Recalling that $[\hat{{\bf{n}}}\cdot {\rm{\nabla }}c({\bf{r}})]=-\kappa /D$ over the catalyst covered area A_catalyst and zero elsewhere (see the first paragraph in section 2), we have

$\begin{eqnarray}&&{\alpha }_{0}=\displaystyle \frac{{A}_{{\rm{catalyst}}}}{4\pi {R}_{1}^{2}}\kappa ,\end{eqnarray} \tag{ 50 }$

which we obtained earlier by simple arguments (see the text preceding equation (22)).

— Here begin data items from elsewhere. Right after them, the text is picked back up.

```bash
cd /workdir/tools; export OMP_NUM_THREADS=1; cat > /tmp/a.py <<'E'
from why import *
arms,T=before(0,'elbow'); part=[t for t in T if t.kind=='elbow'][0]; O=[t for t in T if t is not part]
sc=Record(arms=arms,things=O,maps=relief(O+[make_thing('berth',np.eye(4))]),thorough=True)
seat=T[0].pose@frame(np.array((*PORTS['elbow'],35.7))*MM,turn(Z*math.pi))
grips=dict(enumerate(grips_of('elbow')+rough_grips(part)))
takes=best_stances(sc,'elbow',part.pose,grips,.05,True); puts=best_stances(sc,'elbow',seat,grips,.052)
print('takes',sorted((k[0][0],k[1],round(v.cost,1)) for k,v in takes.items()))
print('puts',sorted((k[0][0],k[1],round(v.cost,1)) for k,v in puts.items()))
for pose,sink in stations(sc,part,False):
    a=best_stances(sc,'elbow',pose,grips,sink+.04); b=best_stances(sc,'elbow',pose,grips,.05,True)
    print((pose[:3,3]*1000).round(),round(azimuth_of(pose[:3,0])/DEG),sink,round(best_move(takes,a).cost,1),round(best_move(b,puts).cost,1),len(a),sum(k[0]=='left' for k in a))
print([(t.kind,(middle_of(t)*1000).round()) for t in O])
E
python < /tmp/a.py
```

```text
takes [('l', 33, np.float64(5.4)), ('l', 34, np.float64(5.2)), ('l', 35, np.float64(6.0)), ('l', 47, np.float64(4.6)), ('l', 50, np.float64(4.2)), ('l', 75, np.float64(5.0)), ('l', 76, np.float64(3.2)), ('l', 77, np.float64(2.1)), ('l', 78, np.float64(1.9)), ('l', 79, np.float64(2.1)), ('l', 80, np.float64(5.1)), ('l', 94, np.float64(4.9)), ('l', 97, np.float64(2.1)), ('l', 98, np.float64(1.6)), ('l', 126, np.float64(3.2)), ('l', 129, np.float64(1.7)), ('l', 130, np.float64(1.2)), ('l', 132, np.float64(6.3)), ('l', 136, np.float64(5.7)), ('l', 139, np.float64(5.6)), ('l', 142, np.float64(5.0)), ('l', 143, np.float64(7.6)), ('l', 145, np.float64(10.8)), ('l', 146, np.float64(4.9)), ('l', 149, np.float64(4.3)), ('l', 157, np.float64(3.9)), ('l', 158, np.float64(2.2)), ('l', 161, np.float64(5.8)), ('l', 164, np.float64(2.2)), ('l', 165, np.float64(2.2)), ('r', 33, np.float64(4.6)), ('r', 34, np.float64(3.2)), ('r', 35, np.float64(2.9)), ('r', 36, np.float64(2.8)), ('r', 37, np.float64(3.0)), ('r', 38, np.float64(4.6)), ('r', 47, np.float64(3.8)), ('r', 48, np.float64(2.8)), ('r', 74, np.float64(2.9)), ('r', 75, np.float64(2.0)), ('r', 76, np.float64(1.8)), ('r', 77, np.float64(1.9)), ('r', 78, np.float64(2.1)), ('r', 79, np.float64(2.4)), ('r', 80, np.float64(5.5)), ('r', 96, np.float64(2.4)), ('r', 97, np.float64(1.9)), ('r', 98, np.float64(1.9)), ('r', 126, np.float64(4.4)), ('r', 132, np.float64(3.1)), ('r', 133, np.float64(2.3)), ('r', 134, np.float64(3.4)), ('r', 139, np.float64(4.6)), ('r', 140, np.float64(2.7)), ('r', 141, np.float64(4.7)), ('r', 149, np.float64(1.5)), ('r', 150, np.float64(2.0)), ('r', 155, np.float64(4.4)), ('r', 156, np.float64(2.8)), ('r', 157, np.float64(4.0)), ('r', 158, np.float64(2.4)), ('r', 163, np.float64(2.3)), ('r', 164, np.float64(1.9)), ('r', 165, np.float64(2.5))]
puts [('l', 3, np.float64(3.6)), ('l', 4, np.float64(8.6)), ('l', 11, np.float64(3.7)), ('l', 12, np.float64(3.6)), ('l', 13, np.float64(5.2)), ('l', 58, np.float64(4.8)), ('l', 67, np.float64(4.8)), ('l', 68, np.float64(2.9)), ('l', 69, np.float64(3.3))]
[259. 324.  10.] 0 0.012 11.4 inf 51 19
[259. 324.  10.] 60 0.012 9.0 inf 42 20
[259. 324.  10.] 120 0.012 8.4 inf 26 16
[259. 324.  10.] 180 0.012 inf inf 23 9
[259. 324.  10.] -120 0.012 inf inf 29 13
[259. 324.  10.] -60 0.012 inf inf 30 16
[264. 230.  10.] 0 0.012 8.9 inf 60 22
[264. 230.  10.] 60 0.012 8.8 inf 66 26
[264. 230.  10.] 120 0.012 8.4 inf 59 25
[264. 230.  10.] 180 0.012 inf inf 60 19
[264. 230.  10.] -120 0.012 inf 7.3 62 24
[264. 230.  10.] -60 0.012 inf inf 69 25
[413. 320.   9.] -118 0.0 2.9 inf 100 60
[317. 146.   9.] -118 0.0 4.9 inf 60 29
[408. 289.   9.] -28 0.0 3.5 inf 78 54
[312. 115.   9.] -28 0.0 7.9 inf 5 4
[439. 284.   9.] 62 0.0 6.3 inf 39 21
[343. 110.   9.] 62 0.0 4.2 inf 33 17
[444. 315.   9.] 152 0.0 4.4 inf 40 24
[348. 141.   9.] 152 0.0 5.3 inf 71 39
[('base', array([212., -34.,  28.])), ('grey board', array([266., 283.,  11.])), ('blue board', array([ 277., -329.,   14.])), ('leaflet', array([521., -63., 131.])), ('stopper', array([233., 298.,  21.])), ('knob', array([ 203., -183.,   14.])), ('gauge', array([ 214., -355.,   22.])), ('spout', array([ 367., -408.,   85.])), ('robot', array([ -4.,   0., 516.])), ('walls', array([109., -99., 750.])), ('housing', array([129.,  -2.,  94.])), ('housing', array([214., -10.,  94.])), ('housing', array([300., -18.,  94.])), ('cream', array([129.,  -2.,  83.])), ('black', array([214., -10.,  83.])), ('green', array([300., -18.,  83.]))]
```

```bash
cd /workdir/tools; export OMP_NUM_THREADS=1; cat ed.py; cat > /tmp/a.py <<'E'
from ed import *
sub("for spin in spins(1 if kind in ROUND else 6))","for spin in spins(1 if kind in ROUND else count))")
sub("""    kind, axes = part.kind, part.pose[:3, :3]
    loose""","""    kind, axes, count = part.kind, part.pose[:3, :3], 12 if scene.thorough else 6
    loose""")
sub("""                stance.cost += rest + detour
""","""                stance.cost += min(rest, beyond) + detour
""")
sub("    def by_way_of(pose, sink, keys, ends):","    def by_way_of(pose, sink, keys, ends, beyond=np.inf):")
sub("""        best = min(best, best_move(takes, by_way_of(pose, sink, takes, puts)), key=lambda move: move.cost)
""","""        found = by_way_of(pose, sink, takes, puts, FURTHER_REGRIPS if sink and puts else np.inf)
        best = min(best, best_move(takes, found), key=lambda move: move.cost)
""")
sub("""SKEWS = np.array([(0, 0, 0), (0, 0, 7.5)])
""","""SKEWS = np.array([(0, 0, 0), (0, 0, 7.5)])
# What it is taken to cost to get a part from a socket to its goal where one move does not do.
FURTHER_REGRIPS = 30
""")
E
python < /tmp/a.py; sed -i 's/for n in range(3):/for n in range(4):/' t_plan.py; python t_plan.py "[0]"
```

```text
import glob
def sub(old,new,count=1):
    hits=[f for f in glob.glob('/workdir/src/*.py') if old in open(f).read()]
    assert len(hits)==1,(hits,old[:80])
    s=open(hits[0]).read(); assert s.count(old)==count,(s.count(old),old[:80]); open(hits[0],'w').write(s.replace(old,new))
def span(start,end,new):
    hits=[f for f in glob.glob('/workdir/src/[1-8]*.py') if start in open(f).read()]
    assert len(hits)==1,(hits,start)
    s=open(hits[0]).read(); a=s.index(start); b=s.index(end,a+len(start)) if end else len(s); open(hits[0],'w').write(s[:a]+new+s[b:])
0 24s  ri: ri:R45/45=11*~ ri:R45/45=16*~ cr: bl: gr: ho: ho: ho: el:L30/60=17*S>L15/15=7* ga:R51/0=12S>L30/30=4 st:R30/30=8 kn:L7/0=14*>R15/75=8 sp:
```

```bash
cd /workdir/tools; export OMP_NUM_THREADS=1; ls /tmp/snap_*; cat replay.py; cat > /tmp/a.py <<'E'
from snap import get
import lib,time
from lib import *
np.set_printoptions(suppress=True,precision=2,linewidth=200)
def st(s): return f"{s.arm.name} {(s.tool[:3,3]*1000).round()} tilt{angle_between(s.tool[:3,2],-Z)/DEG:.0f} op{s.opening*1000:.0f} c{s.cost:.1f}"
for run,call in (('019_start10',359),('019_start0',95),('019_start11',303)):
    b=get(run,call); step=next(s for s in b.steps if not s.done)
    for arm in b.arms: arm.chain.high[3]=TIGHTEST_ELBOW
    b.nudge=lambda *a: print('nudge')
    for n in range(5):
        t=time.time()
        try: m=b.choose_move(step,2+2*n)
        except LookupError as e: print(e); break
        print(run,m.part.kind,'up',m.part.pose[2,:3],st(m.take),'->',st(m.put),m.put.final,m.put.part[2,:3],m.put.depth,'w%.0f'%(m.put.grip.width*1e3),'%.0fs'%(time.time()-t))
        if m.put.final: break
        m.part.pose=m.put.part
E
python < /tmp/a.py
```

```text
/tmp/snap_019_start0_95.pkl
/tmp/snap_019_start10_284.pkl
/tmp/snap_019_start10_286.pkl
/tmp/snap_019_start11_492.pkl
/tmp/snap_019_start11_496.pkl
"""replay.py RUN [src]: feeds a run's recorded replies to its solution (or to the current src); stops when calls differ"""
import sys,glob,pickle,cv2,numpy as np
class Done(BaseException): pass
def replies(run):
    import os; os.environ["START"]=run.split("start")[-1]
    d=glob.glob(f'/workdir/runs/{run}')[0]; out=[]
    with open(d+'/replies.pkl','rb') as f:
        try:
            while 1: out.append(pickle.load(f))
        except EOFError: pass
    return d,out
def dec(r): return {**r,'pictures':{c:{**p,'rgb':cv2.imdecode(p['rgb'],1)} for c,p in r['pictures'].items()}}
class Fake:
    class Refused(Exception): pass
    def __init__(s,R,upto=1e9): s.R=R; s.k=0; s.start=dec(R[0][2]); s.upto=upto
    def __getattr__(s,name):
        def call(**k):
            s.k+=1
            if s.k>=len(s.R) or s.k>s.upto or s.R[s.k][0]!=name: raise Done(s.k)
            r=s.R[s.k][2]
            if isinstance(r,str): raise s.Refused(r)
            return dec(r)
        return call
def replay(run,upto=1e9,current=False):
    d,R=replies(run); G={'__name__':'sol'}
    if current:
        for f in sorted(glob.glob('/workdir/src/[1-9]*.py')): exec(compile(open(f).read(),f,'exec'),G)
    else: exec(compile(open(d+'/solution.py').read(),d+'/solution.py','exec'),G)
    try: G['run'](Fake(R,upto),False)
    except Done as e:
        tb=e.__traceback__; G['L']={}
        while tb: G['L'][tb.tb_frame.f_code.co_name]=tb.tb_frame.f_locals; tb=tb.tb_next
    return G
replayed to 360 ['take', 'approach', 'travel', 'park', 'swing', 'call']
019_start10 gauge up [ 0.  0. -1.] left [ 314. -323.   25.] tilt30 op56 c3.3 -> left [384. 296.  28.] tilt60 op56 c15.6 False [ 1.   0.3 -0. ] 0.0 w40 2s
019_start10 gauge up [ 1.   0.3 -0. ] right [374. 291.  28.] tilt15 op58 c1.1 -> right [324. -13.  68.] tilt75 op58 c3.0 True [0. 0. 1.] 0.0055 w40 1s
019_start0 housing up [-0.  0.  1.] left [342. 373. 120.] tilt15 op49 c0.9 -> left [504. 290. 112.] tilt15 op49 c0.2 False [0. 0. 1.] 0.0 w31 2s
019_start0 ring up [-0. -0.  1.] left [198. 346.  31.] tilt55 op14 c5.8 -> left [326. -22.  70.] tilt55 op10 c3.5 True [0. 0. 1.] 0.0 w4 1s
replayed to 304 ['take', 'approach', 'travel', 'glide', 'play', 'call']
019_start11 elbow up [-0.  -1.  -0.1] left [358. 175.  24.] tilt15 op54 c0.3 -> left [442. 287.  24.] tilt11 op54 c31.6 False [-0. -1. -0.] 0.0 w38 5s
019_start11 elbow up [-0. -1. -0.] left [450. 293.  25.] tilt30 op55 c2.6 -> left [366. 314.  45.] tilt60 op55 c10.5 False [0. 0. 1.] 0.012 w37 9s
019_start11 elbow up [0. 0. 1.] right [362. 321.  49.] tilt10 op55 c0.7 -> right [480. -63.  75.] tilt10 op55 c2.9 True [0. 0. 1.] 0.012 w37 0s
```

The dipole term ${\alpha }_{1}$ has contributions from both integrals in equation (48):

$\begin{eqnarray}&&\displaystyle \frac{2\pi {R}_{1}}{D}{\alpha }_{1}=-{\int }_{D}{\rm{d}}{S}\,[\hat{{\bf{n}}}\cdot {\rm{\nabla }}c({\bf{r}})]\displaystyle \frac{r}{{R}_{1}^{2}}{P}_{1}({\rm{\cos }}(\theta ))+{\int }_{D}{\rm{d}}{S}\,c({\bf{r}})\,\hat{{\bf{n}}}\cdot {{\rm{\nabla }}}_{{\bf{r}}}\left[\displaystyle \frac{r}{{R}_{1}^{2}}{P}_{1}({\rm{\cos }}(\theta ))\right].\end{eqnarray} \tag{ 51 }$

Using $r\,{P}_{1}(\cos (\theta ))=z$, one finds

$\begin{eqnarray}&&\displaystyle \frac{2\pi {R}_{1}^{3}}{D}{\alpha }_{1}=-{\int }_{D}{\rm{d}}{S}\,[\hat{{\bf{n}}}\cdot {\rm{\nabla }}c({\bf{r}})]z+{\int }_{D}{\rm{d}}{S}\,c({\bf{r}})\,\hat{{\bf{n}}}\cdot \hat{z}.\end{eqnarray} \tag{ 52 }$

One can readily verify that the solution for a sphere (equation (20)) satisfies equation (52).